Lightweight Charts for secondary panels. Residuals and Fourier are conventional time series. Lightweight Charts handles zoom, crosshair, and responsiveness for free.

No backend. All the math runs in the browser. Historical data (2009-present) is bundled in a 1,431-line file. The last 365 days refresh from CoinGecko every 5 minutes. Current price updates every 60 seconds.

A single useMemo. The entire analysis — regression, residuals, FFT, reconstruction, phases, signal, peak estimation — is computed in a memoized hook that depends on three variables: data, current price, and active harmonics. React doesn’t recalculate anything until something changes.

What the model says today

The dashboard shows in real time:

  • Signal: BUY 70% — price below fair value in accumulation phase
  • Current price: $66,677
  • Fair value: $128,647
  • Z-Score: -0.92 — below fair value
  • Historical percentile: 16.5% — 83.5% of the time it was more expensive
  • Estimated next peak: May 31, 2027, ~$212,400

These numbers update every time a new price comes in from CoinGecko.

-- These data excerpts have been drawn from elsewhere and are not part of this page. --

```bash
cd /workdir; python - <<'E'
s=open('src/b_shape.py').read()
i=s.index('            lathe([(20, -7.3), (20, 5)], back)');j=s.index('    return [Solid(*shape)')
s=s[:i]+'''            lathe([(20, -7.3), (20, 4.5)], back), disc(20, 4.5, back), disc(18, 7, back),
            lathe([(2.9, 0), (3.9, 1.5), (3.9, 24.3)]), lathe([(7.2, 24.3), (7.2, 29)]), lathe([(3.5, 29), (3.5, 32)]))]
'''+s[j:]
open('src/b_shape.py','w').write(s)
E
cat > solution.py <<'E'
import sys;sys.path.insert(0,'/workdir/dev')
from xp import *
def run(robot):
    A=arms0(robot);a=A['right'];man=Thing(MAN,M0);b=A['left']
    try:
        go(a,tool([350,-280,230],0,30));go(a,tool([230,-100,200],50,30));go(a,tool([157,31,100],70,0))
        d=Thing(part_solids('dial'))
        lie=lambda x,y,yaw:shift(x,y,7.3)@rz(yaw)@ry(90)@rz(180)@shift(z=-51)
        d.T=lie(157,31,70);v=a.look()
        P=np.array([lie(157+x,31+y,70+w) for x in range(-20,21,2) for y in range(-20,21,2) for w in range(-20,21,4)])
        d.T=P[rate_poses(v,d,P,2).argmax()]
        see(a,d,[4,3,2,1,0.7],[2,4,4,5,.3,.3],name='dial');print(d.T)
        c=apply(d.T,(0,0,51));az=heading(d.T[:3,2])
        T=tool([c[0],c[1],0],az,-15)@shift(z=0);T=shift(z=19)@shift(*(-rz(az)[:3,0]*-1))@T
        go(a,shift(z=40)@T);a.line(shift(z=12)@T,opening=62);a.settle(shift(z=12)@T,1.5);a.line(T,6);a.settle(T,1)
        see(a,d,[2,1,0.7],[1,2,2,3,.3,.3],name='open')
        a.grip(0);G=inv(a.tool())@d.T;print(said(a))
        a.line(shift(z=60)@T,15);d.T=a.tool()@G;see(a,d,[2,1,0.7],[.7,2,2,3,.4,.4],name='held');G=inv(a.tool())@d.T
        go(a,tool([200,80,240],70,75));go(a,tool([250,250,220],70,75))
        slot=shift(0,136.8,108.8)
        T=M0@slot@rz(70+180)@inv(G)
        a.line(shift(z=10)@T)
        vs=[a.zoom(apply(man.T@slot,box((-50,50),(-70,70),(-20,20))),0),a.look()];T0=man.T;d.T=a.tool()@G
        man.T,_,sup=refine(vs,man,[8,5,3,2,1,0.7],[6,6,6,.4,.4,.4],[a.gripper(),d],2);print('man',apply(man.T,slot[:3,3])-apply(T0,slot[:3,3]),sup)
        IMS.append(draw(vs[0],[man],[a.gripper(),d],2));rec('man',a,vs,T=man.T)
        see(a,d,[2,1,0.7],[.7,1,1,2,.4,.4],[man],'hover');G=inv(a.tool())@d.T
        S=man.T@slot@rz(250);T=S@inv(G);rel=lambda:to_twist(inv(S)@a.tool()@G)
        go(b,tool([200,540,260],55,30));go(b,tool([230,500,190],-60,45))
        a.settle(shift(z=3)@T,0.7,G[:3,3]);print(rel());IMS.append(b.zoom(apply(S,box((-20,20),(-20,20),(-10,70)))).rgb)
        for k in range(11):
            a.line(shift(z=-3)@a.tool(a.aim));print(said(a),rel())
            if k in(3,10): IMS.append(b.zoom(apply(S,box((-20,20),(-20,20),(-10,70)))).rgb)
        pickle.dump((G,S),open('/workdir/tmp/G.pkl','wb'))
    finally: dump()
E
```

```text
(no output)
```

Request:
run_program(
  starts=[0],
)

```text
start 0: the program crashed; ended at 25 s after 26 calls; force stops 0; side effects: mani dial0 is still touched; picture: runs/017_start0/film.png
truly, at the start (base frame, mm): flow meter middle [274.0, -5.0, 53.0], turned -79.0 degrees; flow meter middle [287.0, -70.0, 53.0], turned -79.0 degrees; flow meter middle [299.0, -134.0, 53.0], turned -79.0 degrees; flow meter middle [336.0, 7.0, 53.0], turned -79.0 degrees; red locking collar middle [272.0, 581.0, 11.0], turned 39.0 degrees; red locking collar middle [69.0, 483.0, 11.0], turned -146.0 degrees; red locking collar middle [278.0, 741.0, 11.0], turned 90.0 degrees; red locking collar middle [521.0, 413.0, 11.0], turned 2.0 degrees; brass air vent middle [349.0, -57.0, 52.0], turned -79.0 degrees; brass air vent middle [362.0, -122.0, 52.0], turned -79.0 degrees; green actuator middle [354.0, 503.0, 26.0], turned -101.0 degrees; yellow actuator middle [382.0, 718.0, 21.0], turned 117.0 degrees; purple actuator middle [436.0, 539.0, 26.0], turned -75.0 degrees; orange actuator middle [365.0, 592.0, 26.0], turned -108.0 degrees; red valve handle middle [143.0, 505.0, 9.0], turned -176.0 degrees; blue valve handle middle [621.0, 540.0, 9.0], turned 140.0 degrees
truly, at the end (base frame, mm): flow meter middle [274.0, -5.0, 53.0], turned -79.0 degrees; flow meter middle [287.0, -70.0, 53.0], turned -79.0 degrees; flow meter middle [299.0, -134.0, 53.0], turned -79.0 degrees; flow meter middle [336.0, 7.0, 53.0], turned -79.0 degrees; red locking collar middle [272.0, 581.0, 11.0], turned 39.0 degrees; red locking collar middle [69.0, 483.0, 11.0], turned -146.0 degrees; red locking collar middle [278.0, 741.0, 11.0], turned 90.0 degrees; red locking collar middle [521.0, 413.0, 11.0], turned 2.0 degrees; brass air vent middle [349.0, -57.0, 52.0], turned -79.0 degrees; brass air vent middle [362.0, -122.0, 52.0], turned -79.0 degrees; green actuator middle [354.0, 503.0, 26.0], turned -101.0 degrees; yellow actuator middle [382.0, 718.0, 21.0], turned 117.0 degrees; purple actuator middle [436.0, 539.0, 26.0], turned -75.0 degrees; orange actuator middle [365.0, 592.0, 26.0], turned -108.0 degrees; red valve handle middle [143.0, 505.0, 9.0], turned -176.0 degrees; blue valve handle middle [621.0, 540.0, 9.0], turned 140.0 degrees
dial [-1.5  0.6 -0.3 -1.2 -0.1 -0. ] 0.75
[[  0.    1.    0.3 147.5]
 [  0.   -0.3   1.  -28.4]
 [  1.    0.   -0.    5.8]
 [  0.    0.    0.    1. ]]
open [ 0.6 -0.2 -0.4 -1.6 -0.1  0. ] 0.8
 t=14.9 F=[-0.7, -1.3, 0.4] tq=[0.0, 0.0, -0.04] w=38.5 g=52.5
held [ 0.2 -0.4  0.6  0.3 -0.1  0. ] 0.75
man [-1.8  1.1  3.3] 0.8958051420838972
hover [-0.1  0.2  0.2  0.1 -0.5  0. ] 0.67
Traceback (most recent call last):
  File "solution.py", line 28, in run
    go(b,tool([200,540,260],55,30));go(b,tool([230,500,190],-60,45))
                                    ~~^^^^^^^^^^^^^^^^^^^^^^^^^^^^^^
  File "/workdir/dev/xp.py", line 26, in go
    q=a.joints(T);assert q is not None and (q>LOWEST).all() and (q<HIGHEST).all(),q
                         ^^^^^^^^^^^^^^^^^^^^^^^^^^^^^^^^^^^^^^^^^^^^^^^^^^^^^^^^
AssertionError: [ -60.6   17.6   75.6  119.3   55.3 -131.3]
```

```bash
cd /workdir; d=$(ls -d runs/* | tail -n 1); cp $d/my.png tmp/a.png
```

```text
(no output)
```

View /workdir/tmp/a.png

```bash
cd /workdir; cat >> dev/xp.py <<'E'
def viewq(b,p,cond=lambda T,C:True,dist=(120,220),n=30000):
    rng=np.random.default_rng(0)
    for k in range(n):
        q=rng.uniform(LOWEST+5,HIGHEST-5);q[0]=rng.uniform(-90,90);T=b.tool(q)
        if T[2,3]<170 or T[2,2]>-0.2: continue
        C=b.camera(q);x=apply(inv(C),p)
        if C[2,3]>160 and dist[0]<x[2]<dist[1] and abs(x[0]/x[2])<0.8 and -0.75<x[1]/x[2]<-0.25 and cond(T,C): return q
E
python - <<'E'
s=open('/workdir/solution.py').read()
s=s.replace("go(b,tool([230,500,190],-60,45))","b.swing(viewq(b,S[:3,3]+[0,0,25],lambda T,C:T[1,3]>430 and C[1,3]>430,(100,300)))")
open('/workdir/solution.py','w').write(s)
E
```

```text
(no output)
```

What the model can’t tell you

Exact timing. The Fourier forecast estimates windows of months, not days. “May 2027” could be March or September.

Black swans. Regulations, exchange hacks, or a global recession aren’t in the historical residuals. The model assumes the future resembles the past — until it doesn’t.

The end of the pattern. A power law with R² = 0.96 over 15 years is impressive, but there’s no guarantee it continues. Bitcoin could saturate, adoption could stall, or a competitor could change the dynamics. The model describes what happened, it doesn’t promise what will.

Financial advice. This is a quantitative analysis tool built as a personal project. The signals are the output of a mathematical equation, not a certified analyst’s opinion.

The point

The math behind Bitcoin is more interesting than the speculation. A log-log regression, an FFT on the residuals, and a phase classifier produces a model that explains 15 years of history with R² = 0.96 and estimates future cycles within a reasonable margin.

It all runs in the browser. ~200KB gzipped. No server, no database, no subscription.

The tool is live at power-law-bitcoin.jiatech.com.ar.